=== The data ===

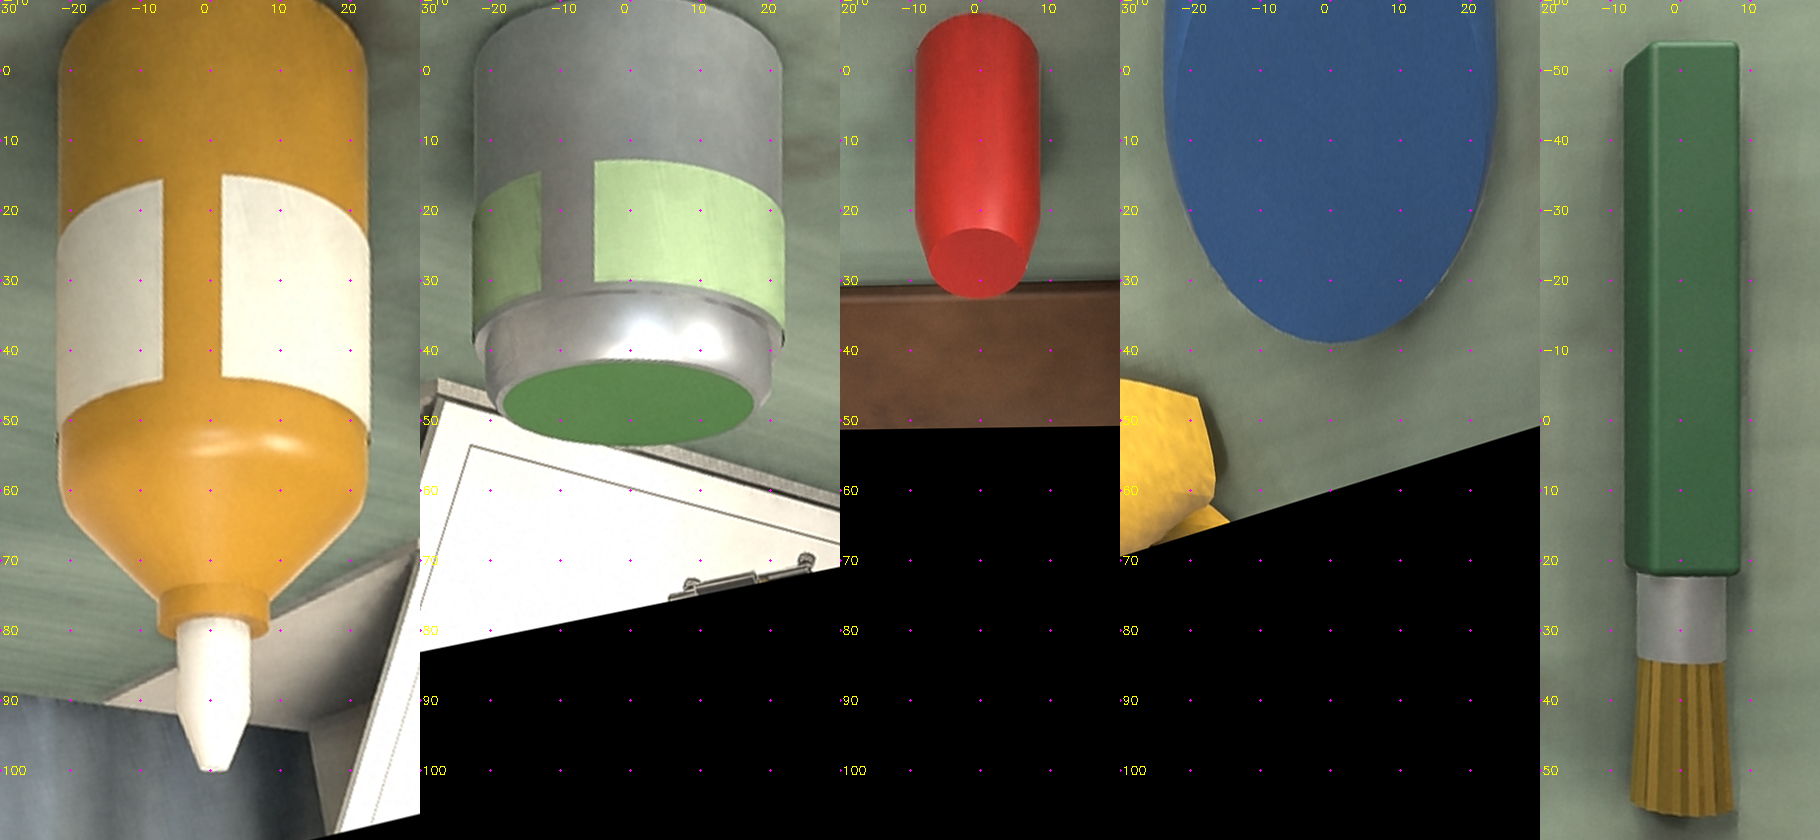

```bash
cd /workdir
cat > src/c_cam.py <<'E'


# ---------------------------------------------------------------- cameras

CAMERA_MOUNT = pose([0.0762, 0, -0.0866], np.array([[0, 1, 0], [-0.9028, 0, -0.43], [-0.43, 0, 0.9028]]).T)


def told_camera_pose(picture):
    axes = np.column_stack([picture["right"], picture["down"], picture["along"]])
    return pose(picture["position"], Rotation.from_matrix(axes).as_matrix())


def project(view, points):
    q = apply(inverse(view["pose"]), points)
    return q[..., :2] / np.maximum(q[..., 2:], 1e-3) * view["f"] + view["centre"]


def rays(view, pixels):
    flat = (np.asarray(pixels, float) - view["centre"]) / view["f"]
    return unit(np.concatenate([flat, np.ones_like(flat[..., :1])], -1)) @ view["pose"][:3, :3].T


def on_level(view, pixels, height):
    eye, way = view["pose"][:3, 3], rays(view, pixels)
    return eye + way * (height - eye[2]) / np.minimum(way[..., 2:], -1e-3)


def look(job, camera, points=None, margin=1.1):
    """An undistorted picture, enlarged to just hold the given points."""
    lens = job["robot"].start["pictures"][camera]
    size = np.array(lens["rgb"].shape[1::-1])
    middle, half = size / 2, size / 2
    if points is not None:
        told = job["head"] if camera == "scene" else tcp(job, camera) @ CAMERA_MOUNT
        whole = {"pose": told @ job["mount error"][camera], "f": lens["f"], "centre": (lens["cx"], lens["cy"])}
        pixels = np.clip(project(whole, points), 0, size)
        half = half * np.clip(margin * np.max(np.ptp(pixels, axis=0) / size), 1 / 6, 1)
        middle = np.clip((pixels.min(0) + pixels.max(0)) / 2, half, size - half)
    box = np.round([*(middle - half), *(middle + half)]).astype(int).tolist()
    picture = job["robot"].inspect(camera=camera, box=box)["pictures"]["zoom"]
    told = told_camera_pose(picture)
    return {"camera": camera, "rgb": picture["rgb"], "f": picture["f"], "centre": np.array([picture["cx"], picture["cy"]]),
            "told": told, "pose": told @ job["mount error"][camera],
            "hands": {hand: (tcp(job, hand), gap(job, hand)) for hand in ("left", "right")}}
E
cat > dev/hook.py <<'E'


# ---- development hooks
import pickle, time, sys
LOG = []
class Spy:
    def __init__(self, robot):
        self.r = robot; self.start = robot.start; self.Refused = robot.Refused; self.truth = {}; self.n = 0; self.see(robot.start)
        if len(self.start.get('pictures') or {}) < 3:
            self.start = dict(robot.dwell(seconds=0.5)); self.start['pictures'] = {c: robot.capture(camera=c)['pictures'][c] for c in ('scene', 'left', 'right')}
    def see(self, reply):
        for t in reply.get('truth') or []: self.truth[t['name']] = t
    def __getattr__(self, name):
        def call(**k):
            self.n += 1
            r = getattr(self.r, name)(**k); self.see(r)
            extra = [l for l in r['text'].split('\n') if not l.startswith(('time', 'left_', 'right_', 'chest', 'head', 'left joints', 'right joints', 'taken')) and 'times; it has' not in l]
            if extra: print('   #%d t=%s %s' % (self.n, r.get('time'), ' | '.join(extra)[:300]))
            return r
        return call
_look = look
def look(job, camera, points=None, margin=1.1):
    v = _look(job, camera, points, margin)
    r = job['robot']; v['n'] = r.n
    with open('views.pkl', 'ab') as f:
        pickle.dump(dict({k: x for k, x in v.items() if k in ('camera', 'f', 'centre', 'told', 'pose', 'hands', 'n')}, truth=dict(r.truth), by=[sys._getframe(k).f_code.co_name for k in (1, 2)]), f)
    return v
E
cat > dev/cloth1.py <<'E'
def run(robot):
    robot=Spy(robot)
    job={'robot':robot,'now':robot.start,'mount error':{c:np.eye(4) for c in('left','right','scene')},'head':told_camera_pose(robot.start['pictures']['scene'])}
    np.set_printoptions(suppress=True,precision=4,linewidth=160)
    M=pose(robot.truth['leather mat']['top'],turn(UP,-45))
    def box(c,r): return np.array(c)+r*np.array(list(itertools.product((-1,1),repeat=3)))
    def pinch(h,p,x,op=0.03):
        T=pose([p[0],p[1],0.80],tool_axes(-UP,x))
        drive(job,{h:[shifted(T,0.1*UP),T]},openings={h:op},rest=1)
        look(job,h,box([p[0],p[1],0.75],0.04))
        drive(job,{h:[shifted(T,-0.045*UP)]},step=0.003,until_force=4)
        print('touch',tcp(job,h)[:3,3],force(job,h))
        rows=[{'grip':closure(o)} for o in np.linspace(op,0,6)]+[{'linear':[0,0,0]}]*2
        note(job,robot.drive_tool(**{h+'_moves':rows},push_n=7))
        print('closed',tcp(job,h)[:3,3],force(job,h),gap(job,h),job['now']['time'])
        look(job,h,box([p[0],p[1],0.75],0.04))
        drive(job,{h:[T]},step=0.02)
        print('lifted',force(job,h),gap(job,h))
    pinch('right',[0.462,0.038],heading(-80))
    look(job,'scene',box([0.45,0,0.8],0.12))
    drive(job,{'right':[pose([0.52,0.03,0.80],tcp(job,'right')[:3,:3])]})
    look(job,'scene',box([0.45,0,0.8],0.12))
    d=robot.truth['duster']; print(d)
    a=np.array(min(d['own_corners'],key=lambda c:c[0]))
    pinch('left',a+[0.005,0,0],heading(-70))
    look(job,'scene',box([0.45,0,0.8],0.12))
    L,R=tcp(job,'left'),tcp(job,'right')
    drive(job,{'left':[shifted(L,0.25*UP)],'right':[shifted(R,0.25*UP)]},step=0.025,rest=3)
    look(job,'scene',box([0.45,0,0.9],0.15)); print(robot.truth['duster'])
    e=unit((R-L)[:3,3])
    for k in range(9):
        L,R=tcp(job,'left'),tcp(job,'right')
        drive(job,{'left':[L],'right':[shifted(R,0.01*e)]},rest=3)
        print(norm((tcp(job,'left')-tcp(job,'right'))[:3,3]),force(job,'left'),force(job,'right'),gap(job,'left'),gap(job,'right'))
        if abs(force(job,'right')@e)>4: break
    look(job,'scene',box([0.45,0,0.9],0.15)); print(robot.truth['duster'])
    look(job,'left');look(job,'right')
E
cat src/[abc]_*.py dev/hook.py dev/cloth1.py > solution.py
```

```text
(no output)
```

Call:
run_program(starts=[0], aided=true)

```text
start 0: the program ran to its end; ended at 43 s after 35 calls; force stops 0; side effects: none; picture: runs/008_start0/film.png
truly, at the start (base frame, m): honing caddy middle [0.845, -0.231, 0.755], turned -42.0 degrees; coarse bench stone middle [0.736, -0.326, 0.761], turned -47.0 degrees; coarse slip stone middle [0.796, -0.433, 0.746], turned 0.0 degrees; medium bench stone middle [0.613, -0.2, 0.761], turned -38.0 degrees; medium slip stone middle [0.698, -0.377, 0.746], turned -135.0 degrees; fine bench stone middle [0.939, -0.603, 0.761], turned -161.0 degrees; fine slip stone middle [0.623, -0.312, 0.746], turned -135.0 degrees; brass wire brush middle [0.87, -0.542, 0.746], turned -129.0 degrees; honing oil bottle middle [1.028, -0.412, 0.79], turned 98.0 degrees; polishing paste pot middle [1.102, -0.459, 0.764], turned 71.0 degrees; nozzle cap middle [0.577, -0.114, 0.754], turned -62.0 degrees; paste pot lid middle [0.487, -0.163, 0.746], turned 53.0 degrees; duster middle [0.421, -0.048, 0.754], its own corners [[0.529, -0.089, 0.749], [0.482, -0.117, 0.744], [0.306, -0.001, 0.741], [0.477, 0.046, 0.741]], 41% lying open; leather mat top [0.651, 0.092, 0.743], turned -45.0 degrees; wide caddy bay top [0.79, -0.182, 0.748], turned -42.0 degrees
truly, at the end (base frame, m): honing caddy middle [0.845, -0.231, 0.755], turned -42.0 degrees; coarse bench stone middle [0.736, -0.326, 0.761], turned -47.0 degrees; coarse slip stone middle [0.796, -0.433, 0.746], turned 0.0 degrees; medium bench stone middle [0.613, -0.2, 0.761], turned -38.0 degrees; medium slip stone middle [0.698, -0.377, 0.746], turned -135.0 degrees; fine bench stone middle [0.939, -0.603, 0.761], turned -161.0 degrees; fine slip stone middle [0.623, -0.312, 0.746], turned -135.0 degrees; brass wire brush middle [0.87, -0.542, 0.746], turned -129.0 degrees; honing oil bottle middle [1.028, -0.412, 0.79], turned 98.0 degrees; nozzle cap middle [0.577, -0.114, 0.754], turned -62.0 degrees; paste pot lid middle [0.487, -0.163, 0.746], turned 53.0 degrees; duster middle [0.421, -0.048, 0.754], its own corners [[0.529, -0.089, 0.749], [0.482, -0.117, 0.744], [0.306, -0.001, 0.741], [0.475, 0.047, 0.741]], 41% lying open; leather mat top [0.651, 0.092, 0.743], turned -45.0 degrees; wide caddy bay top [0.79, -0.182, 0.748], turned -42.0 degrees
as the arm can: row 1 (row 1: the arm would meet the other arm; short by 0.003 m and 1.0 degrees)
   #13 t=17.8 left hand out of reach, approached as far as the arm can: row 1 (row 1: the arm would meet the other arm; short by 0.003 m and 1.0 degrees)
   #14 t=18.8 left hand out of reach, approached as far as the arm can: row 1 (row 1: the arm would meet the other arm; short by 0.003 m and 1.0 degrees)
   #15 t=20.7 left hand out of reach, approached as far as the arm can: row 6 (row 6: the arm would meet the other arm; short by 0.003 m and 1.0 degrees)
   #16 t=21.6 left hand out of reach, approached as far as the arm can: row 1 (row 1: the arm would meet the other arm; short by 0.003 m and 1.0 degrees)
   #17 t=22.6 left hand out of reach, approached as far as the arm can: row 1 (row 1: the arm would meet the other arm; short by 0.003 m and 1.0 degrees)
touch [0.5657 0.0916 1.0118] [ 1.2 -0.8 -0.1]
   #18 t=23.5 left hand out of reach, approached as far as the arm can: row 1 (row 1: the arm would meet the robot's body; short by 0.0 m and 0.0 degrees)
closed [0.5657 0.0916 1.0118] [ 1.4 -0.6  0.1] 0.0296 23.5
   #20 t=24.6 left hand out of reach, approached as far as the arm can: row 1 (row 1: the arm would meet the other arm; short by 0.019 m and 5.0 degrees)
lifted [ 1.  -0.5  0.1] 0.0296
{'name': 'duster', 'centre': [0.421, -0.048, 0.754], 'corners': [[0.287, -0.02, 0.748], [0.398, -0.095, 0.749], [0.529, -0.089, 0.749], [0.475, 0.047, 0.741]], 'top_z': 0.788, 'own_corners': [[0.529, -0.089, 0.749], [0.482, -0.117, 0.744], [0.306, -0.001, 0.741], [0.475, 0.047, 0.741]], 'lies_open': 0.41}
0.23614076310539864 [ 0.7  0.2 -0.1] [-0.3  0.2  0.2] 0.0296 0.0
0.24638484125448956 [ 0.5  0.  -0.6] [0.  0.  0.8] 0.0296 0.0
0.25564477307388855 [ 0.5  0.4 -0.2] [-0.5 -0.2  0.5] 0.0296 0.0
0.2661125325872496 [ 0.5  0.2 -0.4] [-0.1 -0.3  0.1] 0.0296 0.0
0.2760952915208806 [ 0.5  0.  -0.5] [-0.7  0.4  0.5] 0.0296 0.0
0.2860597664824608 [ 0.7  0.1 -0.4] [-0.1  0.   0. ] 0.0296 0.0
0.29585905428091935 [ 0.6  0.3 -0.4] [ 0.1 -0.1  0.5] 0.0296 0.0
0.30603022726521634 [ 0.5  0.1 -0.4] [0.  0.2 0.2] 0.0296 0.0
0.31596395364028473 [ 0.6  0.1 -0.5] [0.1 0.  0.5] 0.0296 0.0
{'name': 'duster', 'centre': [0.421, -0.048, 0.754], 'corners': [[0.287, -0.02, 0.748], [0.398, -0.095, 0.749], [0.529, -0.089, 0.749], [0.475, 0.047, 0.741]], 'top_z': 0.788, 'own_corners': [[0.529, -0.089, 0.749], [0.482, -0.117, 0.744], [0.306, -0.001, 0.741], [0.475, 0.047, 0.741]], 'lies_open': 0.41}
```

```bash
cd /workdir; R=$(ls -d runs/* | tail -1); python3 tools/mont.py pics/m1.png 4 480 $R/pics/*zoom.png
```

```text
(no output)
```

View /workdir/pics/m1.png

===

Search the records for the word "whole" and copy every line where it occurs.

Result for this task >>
        whole = {"pose": told @ job["mount error"][camera], "f": lens["f"], "centre": (lens["cx"], lens["cy"])}
        pixels = np.clip(project(whole, points), 0, size)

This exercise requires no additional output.